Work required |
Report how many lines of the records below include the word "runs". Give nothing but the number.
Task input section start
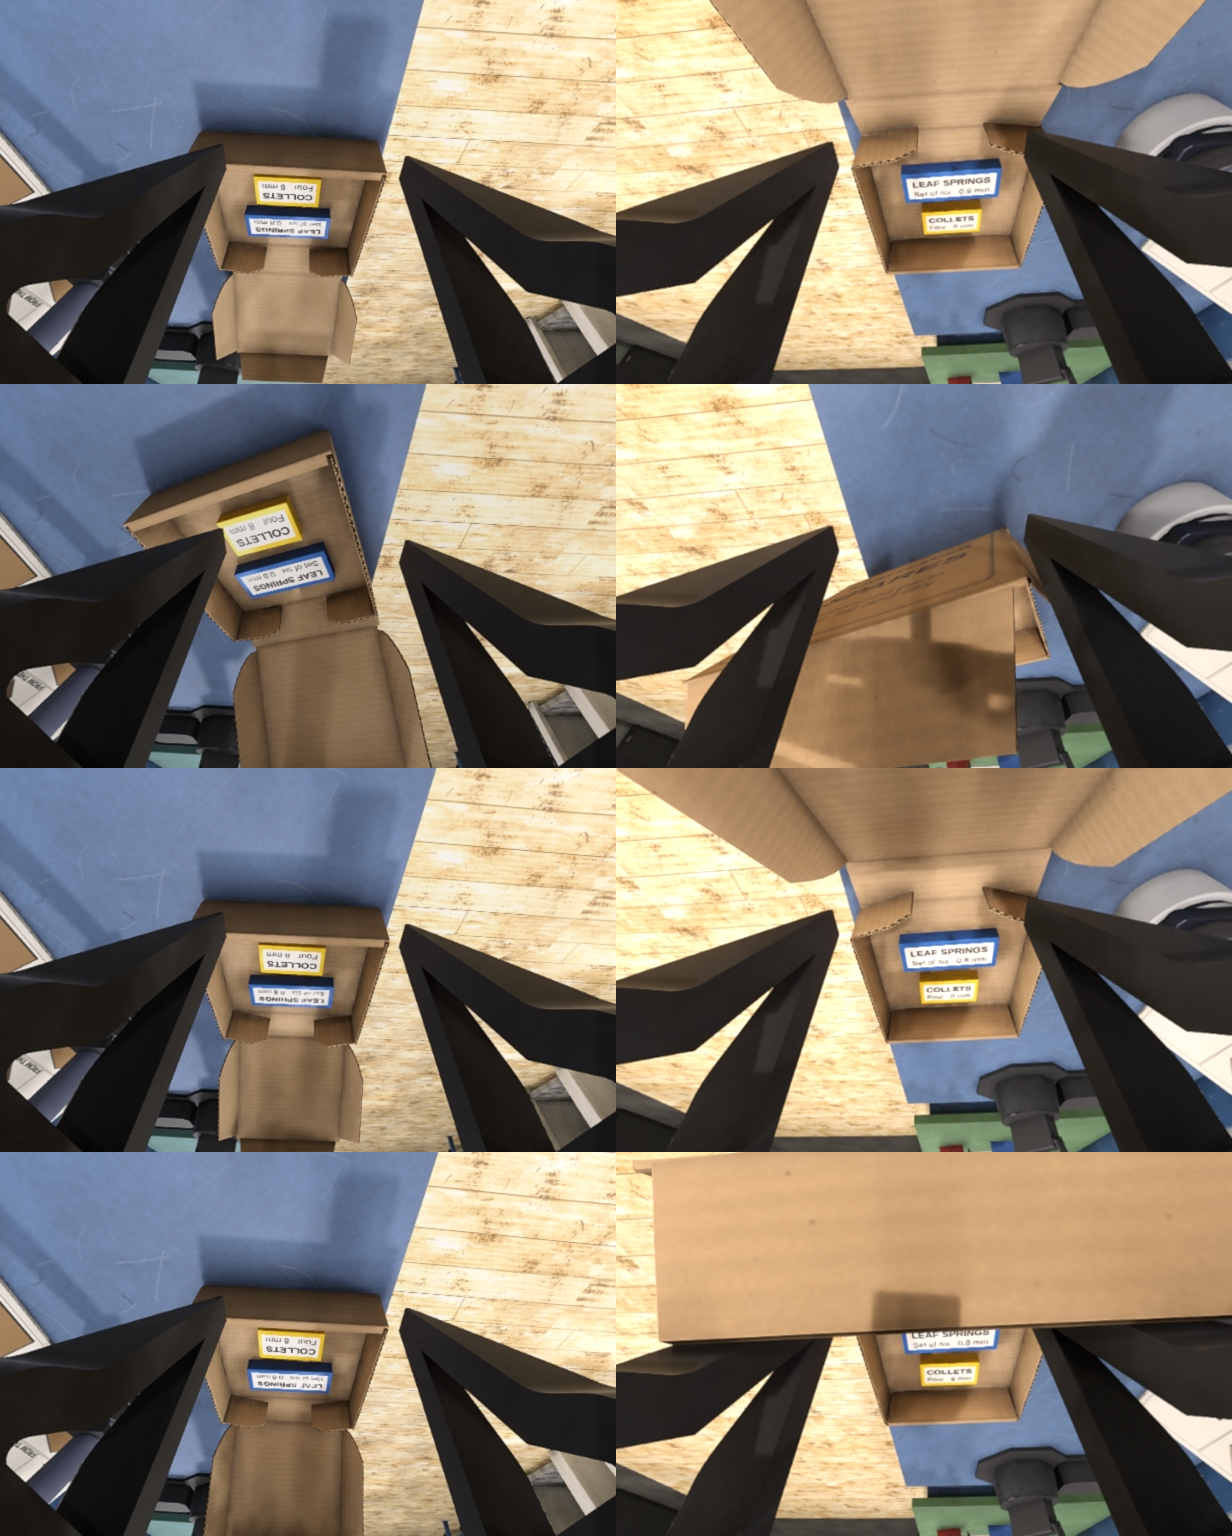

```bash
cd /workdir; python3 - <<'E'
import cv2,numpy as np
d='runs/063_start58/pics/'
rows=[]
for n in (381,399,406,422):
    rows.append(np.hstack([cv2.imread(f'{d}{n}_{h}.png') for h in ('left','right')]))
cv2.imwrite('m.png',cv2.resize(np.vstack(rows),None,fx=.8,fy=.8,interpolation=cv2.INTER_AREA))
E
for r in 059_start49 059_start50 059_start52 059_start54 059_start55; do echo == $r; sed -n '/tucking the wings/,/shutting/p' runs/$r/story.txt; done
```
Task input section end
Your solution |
2